Lucette, ou les Progrès du libertinage/01-12

CHAPITRE XII.

Second faux pas.


L’Abbé Frivolet deſiroit depuis long-tems les bonnes grâces de notre héroïne. Il ſeroit impoſſible de courir un bénéfice avec plus d’ardeur. Il ne ſongeoit qu’aux attraits de Lucette. Elle ne lui fit point oublier ſon breviaire ; il étoit accoutumé à n’y guères penſer. Il lui avoit déclaré ſon amour ; mais en dépit de ſes minauderies, de ſes diſcours élégans, & du pouvoir du petit collet, il n’avoit obtenu qu’à peine des regards favorables. L’Abbé ſe déſoloit, & voyoit bien qu’il n’aimoit pas une fille inſtruite des uſages du ſiécle, & qui ſçût comme on en uſe avec Meſſieurs les Abbés.

Lucette ne s’étoit permiſe qu’une foibleſſe ; elle croyoit être toujours cruelle à tout autre qu’à ſon cher Lucas : mais, ſans s’en appercevoir, elle étoit devenue auſſi douce qu’un mouton. Elle connut avec plaiſir les ſentimens de l’Abbé : elle lui ſourioit ſouvent. « Ce pauvre Frivolet, diſoit-elle ! comme il me regarde ! Il ſeroit enchanté ſi je l’aimois un peu. Pourquoi lui refuſerai-je ce plaiſir ? Que m’en coutera-t-il ?… Lucas eſt plus aimable, je l’adore,… oui, mais il m’a quittée, ou il eſt mort… Je dois lui être fidelle ſons doute… Sçaura-t-il ce que je fais pour lui ?… La ſageſſe veut auſſi que je ſois inſenſible aux diſcours des hommes. N’importe, ne rebutons pas tout-à-fait Monſieur l’Abbé ». Elle en fit plus qu’elle n’avoit deſſein. Frivolet s’empara bien-tôt de la petite-oie. Il goûta, dans ce prélude charmant, des plaiſirs plus délicieux que la totalité même. Les hommes deſirent toujours ; ils s’imaginent que la félicité ne ſe trouve que dans ce qu’ils ne poſſédent pas. L’Abbé pria Lucette, en lui faiſant les plus tendres careſſes, de le faire parvenir au comble du bonheur. Elle voulut réſiſter ; il la couvrit de baiſers, il lui peignit ſa tendreſſe : elle ſe ſentit ébranlée, & ſon trouble & ſon ſilence annoncerent à l’Abbé qu’il alloit être vainqueur.

Le Petit-collet crut avoir lieu de ſe glorifier de ſa victoire. Lucette n’avoit point reſpiré l’air empoiſonné des villes, elle étoit jeune & naïve ; tout cela lui faiſoit préſumer qu’elle lui avoit fait un préſent bien rare. Le Lecteur ſçait combien il étoit dans l’erreur ; mais je le ſupplie de ne point s’en moquer : l’Abbé n’eſt pas le ſeul qui ſe ſoit trompé en pareil cas.

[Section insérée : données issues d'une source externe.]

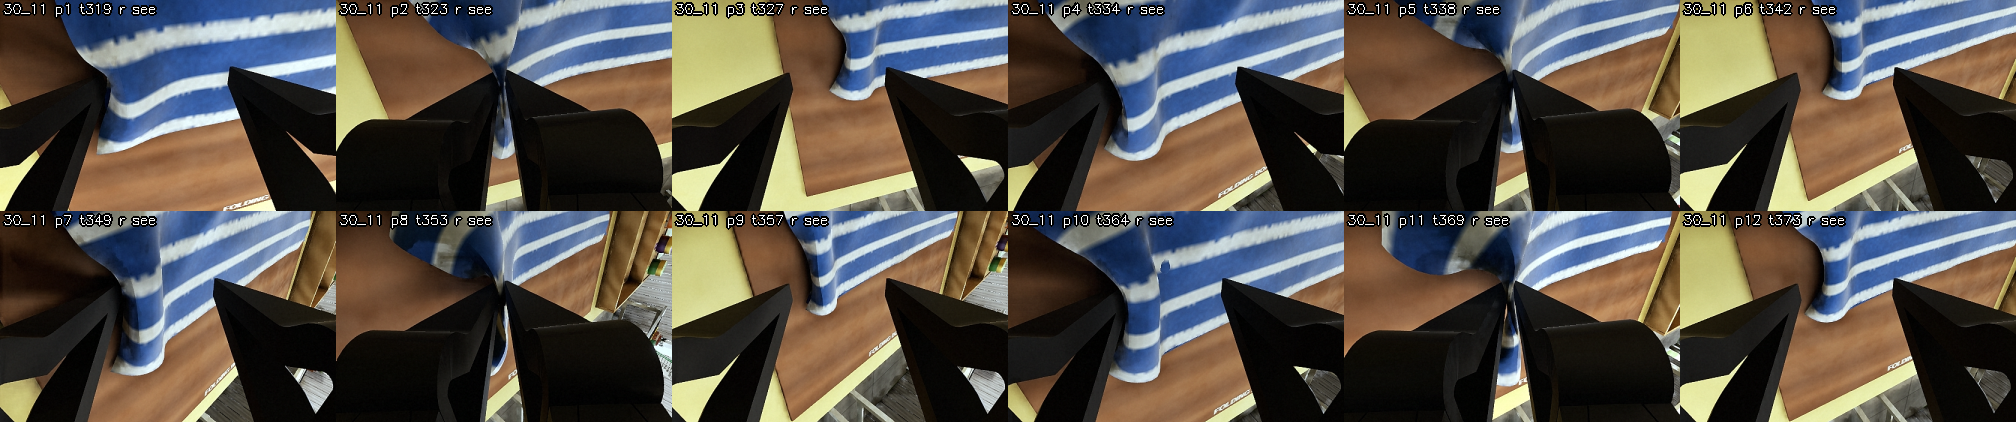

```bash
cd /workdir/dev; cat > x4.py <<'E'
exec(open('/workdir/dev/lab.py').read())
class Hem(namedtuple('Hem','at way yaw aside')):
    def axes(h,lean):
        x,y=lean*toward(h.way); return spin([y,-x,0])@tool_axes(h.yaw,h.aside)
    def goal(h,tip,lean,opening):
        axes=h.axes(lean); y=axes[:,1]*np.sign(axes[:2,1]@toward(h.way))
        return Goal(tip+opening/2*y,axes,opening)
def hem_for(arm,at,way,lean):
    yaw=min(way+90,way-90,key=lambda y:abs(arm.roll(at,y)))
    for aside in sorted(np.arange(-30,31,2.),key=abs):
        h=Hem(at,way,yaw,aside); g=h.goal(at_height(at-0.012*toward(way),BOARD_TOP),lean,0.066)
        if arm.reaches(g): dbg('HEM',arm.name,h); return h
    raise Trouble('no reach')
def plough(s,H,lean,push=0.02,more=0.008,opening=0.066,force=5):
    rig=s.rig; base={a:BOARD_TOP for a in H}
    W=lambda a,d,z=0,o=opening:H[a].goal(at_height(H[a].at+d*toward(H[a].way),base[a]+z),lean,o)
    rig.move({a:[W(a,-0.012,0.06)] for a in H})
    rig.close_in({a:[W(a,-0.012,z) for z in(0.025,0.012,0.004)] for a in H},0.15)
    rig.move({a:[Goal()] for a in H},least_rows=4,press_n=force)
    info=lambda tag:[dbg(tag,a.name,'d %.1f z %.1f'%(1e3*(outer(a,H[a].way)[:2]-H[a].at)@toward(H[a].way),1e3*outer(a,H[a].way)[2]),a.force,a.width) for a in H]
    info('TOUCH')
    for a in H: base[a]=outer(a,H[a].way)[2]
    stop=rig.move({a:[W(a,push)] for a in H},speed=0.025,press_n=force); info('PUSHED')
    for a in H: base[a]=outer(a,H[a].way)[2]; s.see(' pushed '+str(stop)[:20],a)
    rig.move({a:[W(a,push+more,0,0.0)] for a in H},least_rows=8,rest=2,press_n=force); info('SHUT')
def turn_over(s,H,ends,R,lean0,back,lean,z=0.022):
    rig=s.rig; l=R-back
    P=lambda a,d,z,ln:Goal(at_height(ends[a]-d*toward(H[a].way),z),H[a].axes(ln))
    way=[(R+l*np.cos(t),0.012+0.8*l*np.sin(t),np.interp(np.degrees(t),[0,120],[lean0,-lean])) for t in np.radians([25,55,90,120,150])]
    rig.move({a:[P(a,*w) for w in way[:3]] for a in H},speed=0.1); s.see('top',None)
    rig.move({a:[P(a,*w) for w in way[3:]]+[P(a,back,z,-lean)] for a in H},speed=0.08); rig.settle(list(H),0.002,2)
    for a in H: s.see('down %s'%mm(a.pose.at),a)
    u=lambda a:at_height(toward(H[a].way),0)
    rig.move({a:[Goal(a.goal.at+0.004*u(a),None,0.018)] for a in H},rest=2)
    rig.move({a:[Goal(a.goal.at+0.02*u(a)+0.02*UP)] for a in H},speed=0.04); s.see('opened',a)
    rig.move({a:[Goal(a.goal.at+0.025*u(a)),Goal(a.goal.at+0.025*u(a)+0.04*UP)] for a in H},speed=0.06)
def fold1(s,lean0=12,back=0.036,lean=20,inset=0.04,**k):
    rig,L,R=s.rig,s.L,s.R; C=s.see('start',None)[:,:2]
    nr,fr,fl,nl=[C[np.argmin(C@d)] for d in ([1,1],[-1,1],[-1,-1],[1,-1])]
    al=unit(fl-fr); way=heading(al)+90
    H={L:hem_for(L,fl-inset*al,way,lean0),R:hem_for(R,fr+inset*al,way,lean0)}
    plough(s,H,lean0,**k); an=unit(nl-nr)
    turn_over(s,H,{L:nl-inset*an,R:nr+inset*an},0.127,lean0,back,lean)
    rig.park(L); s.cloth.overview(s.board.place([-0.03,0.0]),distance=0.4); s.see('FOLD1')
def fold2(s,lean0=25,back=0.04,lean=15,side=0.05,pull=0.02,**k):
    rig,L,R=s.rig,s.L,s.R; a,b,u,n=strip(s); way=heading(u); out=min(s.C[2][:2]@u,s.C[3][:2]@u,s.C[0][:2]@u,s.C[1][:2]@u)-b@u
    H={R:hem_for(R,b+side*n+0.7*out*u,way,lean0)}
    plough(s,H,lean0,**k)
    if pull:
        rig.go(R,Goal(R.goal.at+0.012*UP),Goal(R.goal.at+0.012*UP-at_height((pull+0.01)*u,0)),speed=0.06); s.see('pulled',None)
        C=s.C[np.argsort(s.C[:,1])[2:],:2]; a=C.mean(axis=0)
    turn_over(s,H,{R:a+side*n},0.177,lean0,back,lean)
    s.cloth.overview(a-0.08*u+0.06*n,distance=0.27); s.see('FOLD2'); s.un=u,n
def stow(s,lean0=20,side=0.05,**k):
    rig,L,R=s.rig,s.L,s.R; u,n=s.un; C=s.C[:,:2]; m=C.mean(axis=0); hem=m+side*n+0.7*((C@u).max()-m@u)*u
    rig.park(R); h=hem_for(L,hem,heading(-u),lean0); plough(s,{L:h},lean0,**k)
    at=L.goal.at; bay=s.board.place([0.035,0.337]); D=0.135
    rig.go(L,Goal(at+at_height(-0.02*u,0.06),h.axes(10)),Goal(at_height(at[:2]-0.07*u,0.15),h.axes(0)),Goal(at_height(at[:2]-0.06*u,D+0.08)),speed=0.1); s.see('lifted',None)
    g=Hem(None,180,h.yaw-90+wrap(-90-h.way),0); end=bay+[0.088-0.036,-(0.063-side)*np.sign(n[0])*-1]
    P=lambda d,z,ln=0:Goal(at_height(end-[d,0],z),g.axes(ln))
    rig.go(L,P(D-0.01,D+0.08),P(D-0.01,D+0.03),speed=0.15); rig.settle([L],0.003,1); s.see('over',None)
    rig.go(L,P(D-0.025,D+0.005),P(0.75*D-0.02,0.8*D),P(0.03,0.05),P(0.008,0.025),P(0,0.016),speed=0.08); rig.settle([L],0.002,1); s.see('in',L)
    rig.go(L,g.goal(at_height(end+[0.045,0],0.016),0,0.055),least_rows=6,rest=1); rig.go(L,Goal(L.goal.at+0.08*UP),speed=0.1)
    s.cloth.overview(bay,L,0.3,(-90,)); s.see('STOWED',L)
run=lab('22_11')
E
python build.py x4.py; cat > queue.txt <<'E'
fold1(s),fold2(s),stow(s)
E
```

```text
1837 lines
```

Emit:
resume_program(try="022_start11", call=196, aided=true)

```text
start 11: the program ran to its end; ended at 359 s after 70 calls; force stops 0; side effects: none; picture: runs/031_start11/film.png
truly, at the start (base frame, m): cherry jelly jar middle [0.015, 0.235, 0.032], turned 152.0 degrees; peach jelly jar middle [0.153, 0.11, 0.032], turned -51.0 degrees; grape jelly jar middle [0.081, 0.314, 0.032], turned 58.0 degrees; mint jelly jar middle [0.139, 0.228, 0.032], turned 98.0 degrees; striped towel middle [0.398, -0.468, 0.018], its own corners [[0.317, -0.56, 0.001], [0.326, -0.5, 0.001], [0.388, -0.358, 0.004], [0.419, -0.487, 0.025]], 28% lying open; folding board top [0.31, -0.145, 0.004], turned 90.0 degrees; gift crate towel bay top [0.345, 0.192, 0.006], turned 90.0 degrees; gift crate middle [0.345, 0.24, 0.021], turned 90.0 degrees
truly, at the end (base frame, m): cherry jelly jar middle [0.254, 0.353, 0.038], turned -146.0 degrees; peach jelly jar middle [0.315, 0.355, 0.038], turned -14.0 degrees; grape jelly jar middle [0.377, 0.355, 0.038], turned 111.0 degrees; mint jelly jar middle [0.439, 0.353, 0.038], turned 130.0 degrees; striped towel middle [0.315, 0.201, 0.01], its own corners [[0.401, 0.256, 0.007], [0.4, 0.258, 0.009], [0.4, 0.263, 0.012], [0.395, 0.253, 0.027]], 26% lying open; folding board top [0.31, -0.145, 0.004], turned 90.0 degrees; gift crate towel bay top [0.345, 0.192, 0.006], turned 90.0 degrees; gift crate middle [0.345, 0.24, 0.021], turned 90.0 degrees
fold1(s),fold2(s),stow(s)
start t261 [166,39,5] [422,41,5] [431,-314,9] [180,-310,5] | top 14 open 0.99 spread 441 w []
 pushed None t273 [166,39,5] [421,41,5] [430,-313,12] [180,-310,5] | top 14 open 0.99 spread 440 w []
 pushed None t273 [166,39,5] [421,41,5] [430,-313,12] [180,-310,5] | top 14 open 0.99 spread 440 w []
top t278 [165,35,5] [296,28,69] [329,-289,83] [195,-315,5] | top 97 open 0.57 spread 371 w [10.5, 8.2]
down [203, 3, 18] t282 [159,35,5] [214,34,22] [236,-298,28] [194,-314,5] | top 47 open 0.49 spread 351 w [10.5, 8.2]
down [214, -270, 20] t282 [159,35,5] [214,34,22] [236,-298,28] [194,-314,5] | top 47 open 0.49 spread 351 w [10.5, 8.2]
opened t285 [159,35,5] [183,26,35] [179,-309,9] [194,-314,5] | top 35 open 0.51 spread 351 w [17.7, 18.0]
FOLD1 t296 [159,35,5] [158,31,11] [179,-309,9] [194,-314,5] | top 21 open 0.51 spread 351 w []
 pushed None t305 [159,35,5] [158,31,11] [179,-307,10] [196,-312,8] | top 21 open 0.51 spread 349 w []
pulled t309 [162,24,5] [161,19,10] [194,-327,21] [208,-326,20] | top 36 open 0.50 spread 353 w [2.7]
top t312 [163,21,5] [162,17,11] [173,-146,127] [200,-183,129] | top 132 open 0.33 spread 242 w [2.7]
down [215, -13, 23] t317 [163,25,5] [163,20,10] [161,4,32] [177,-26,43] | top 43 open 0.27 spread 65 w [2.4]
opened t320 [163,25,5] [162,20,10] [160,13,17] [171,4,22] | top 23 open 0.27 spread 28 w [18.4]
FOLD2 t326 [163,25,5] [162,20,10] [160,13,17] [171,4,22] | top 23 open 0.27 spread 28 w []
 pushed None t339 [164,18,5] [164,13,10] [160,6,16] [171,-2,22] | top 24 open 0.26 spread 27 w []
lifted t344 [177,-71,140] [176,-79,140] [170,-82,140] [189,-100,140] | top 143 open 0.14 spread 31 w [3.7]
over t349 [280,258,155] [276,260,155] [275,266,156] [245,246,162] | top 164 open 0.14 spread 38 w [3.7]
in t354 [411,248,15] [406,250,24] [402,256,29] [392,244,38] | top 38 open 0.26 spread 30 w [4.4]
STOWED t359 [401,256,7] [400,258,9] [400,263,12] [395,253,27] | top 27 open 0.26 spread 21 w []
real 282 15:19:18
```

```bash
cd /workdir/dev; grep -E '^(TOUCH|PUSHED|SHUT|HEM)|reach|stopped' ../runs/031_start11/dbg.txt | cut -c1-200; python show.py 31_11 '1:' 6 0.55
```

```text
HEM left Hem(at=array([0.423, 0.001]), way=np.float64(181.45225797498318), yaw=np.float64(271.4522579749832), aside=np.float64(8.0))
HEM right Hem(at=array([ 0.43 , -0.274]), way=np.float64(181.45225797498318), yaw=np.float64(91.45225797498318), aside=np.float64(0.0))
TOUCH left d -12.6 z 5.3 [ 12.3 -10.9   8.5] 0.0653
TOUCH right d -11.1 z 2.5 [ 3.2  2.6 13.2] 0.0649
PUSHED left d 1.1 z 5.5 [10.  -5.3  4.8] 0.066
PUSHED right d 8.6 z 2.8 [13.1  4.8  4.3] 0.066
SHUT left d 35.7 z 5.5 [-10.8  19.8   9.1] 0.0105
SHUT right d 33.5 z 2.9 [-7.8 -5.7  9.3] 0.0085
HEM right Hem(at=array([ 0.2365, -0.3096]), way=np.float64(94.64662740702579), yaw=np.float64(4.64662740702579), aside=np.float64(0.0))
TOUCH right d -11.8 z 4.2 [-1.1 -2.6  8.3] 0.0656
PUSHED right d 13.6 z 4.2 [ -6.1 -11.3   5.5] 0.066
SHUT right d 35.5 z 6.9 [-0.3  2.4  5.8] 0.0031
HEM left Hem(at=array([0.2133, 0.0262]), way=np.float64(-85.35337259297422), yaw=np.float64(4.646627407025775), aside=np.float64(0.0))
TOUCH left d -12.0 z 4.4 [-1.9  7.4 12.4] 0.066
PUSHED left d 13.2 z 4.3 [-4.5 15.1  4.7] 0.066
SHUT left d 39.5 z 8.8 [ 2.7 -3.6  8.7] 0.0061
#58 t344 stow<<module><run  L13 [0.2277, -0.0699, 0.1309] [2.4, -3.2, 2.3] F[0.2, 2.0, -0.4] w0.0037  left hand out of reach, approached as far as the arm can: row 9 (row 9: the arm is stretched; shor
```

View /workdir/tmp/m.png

Frivolet, enchanté de ſa maîtreſſe, lui prouva ſon amour par des dons multipliés & par ſes tranſports. Il n’avoit jamais été ſi galant & ſi aimable. Le château de Mondor lui parut le ſéjour des Dieux ; il ne ceſſoit d’en faire l’éloge : au reſte, malgré tout ce qu’il en diſoit, malgré toutes les beautés qu’il y trouvoit, il n’étoit content qu’auprès de Lucette ; chaque jour il la cherchoit, chaque jour il étoit plus tendre & plus paſſionné : ſon amante n’étoit point ingrate à l’ardeur de ſes feux, elle le combloit de careſſes, elle s’enivroit avec lui de mille plaiſirs : cependant elle ſoupiroit quelquefois, ſon cœur lui faiſoit regretter Lucas.

La raiſon ſe fait entendre, même dans l’ivreſſe de nos ſens. Lucette étoit confuſe lorſqu’elle ſongeoit à ſa conduite. « Quoi ! deux amans tout-à-coup ! s’écria-t-elle. Comment ai-je pû tant m’égarer, après, toutes les leçons de ma mere ? Oh ! je veux m’en tenir à ces fautes, & n’en plus faire d’autres ».

Elle parloit d’or ; mais je crains qu’il lui ſoit impoſſible de tenir parole : fille qui veut reſter ſage, doit être ſur ſes gardes, & ne ſe rien permettre.